A message to the President-Elect of IFT

I had just moved from the sunny South to a new campus up North to start my doctoral program. My wife and I needed help getting furniture for our unfurnished campus housing. A tall, fellow student offered to organize help. Little did I imagine that the guy who was instrumental in getting us moved in would, one day forty years later, become President of the Institute of Food Technologists! At the beginning of the year I started a short conversation on FB Messenger that went as follows:

Facebook conversation with President-Elect of IFT












That exchange led to this letter*:

Dear Noel,

Thank you for your interest in my perspective on the top three challenges facing the food industry/food scientists today. Professors tend to be better at giving instructions than taking them. Please accept this expanded list.

1. Healthiness  in food products is being called for by both critics from the outside and scientists within our field. Nicola Temple makes strong case for this effort in her book Best Before as does Julian McClements in Future Foods. Not every product needs to be healthy, but a concerted effort should be taken by product developers to improve the healthiness of products for sale. The hard part of this message is trying to define what constitutes healthy.

2. Sustainability of processed foods is also called for in Best Before and Future Foods. Much effort is being made through supply chains to improve product sustainability, but it is not clear if such an effort is profitable. With an increased interest in the threat posed by global climate change, I would encourage companies to stay the course. In this effort companies need to focus on actually delivering sustainable products and not merely on marketing the appearance of delivering sustainable products. Processing, particularly as it contributes to reducing food waste, can be viewed as having a huge positive impact on sustainability.

3. ‘Ultra-processed foods’ is a term that not only a misnomer but a threat to food processing as we know it. A more appropriate term would be ‘ultra-formulated’ (although it has challenges as well). This category of foods actually lumps together all food products that contain more than five ingredients. Included in the description of ultra-processed foods are products that contain the following types of additives: anti-bulking agents, anti-caking agents, bulking agents, carbonating agents, colorants, color stabilizers, defoaming agents, emulsifiers, firming agents, flavor enhancers, glazing agents, humectants, sequestrants, and synthetic sweeteners. An easier way to envision what constitutes an ultra-processed food is any manufactured product that contains more than five ingredients on the ingredient statement. Thus, lumped in with products high in sugar or salt are all convenience foods, functional foods and distilled spirits.

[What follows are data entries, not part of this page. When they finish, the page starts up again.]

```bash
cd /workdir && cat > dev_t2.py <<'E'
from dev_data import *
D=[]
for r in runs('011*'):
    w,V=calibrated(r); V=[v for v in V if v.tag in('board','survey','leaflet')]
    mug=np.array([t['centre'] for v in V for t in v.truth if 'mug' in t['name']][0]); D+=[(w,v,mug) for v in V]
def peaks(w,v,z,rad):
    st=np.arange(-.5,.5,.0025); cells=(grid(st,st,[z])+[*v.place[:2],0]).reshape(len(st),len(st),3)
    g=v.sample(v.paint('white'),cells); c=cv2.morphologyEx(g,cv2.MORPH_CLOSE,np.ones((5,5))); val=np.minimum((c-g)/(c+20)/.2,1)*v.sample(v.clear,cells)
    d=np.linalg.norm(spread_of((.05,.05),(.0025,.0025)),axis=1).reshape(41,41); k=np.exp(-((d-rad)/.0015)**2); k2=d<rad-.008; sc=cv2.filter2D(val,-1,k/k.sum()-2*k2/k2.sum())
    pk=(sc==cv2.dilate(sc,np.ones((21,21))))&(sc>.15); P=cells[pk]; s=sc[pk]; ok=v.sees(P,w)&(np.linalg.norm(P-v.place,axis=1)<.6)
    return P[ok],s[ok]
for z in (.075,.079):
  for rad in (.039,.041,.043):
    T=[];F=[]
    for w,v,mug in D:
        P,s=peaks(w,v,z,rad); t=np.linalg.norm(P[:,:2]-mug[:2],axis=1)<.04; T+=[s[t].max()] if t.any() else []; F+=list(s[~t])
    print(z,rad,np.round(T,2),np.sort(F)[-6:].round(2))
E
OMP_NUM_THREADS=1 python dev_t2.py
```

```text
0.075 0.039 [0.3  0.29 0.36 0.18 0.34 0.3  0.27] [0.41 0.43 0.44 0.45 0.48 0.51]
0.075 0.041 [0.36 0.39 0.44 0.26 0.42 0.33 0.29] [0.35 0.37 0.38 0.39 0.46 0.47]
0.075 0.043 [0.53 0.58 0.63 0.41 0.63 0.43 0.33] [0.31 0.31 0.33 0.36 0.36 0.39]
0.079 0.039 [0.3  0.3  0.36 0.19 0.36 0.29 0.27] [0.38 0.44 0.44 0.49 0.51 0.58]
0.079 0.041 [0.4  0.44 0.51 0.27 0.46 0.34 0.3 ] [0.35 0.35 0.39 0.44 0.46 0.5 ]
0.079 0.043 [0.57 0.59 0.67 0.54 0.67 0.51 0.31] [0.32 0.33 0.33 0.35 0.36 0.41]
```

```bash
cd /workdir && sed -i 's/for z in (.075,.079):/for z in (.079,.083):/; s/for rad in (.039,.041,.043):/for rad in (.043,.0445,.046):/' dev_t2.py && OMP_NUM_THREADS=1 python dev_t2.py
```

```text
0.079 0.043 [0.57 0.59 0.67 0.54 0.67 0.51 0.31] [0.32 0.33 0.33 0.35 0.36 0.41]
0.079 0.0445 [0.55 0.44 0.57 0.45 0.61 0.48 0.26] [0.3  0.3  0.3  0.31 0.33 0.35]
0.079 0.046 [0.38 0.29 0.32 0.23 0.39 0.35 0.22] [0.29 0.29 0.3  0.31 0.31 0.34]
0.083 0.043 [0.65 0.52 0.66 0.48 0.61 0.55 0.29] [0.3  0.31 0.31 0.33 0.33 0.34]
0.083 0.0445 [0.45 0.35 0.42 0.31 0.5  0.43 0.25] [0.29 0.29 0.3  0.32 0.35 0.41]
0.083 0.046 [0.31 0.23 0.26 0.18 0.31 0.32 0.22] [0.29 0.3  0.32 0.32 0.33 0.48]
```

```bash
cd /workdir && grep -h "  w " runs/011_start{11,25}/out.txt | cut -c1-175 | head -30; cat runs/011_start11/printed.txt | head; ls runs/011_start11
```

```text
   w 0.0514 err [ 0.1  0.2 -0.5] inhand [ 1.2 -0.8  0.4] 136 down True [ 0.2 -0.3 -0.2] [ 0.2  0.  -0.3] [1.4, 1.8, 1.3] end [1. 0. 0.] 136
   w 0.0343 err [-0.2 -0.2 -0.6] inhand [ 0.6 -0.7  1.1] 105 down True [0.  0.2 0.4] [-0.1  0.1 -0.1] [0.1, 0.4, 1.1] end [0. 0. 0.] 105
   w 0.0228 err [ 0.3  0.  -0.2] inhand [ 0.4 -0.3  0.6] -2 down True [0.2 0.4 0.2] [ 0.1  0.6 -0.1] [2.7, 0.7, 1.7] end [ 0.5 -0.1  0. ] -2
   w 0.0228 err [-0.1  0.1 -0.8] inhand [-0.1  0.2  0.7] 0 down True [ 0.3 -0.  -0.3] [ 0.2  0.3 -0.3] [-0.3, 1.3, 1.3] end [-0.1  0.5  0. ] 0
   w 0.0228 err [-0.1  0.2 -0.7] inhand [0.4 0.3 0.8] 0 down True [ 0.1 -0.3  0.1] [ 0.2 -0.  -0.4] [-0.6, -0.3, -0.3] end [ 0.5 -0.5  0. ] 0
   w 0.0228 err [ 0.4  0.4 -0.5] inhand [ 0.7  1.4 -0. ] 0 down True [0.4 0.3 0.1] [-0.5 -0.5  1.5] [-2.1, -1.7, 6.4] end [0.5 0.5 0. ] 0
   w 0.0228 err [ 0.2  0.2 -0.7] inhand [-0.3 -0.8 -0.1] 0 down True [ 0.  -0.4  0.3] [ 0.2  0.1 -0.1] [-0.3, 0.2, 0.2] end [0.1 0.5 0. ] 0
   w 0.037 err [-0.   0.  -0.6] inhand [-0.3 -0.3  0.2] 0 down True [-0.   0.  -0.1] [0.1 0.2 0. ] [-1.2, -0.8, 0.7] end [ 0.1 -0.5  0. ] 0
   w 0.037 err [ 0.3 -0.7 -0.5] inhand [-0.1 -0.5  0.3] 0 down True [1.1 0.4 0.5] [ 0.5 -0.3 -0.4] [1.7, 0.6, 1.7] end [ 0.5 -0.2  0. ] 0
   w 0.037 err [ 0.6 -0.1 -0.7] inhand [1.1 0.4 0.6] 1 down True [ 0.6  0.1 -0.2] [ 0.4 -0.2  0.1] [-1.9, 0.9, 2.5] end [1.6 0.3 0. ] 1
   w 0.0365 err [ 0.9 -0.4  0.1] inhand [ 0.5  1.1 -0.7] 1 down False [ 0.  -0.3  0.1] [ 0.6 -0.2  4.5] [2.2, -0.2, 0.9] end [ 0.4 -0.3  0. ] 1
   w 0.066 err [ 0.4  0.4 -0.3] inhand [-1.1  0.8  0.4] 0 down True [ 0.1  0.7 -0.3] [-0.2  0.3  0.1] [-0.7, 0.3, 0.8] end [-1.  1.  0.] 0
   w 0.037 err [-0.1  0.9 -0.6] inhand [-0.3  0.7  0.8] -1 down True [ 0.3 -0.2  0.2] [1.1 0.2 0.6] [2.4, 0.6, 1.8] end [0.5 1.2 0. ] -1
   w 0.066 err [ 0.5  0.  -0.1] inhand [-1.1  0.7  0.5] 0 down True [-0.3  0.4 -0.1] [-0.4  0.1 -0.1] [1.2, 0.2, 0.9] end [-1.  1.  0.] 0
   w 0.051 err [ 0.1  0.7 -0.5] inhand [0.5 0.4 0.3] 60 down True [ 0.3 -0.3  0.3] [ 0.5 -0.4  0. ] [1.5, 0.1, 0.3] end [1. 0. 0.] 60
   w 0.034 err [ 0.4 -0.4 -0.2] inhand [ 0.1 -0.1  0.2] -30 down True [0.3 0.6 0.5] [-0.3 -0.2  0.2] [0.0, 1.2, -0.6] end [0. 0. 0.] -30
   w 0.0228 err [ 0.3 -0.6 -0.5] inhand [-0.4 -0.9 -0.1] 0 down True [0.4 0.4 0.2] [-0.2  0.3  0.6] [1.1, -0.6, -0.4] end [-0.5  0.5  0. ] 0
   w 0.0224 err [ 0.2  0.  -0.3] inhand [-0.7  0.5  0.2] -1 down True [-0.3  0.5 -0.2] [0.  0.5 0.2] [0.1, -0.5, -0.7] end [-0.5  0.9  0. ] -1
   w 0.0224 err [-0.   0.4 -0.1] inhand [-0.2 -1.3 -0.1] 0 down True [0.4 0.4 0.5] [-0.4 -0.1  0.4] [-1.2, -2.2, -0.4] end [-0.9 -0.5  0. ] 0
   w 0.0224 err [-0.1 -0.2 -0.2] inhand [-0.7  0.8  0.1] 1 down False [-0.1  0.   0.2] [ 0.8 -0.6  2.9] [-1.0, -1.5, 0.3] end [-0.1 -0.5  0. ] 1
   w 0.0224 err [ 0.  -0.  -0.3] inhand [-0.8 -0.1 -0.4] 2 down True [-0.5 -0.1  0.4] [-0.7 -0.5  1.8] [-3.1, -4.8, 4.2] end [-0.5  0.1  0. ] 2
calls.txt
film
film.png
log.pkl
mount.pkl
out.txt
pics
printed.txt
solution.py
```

Numerous studies have linked ultra-processed foods to specific diseases without differentiating the effects of foods in each of these broad categories. It is important that the food science community unite behind an opposition to this classification of food. Alan Kelly has a clear concise summary of the problem in Molecules, Microbes, and Meals with such a classification which is also available in a different form online.

4. Greater interaction between nutritionists and food scientists is also necessary to move the both fields ahead. Despite identifying ourselves as food scientists, we both have a Ph.D. in Food Science and Nutrition from the University of Massachusetts. Somewhere along the line the connection we experienced in grad school between nutrition and food science has been lost. The same group of critics that is telling the public to avoid processed foods is rejecting conventional nutrition, labeling it nutritionism, and turning to “self-taught nutritionists.” We need traditional nutritionists to help clarify how to improve the healthiness of foods, and they need us to work on developing a more nutritious food supply.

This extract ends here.